El debate también afecta al profesorado. Los docentes suelen reclamar herramientas claras para intervenir cuando el acoso se agrava, pero necesitan formación, apoyo directivo y canales seguros para manejar casos complejos. Sin esos elementos, cualquier política disciplinaria puede quedarse en una norma difícil de aplicar en la vida real del aula.
La pregunta educativa de fondo
La noticia obliga a distinguir entre autoridad escolar y castigo físico. Combatir el acoso exige normas, reparación del daño y protección inmediata de la víctima, pero también una reflexión seria sobre qué prácticas ayudan realmente a cambiar la conducta del agresor.
- Los centros necesitan protocolos visibles y aplicables.
- Las víctimas requieren protección rápida y acompañamiento estable.
- Los agresores deben afrontar consecuencias proporcionadas y educativas.

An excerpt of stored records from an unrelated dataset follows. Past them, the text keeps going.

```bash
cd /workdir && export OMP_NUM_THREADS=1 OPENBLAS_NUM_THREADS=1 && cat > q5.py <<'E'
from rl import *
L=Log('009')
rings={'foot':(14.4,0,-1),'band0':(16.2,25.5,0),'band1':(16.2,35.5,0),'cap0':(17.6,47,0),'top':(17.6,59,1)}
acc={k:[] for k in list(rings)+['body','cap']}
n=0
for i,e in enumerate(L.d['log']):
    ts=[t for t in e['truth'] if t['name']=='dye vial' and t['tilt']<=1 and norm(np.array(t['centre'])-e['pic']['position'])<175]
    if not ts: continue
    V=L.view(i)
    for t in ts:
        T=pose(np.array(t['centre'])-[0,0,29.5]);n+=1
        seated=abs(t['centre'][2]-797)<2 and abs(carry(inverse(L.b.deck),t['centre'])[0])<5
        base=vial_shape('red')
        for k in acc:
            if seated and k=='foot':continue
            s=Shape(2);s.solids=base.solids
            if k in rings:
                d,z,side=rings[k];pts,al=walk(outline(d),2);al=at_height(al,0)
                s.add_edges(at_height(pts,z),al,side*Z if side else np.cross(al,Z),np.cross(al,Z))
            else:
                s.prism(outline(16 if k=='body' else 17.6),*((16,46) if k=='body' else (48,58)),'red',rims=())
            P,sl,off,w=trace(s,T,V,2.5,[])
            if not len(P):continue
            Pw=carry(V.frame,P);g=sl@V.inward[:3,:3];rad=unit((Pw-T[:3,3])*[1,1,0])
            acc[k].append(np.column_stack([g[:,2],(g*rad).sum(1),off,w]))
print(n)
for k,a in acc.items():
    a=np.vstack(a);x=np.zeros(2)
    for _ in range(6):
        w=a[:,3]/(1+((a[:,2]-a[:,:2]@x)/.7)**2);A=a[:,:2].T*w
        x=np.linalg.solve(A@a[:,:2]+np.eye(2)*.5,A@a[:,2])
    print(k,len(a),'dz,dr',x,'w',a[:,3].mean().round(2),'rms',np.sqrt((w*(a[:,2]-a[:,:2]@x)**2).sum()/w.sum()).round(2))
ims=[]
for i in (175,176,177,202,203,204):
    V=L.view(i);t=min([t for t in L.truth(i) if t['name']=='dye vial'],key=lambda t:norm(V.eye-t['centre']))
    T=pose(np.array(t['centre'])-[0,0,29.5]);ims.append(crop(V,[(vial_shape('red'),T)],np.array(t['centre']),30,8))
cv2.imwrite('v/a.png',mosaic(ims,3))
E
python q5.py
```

- La salud mental no puede quedar fuera del proceso disciplinario.
Por qué esta decisión puede marcar conversación internacional
La medida llega en un momento en el que muchos sistemas educativos revisan sus respuestas al acoso, al uso de móviles, a la violencia entre iguales y a los daños digitales. Singapur representa una vía muy dura, apoyada en la idea de consecuencias firmes y disciplina institucional. Otros países se inclinan por modelos restaurativos, mediación, educación emocional y sanciones no físicas.
No hay una única receta exportable, pero sí una advertencia común: el acoso escolar exige actuar antes de que el daño se cronifique. La conversación que abre Singapur será seguida por docentes, familias y responsables educativos porque enfrenta dos demandas que conviven en cualquier escuela: proteger a quienes sufren y decidir hasta dónde puede llegar la autoridad cuando intenta corregir a quien agrede.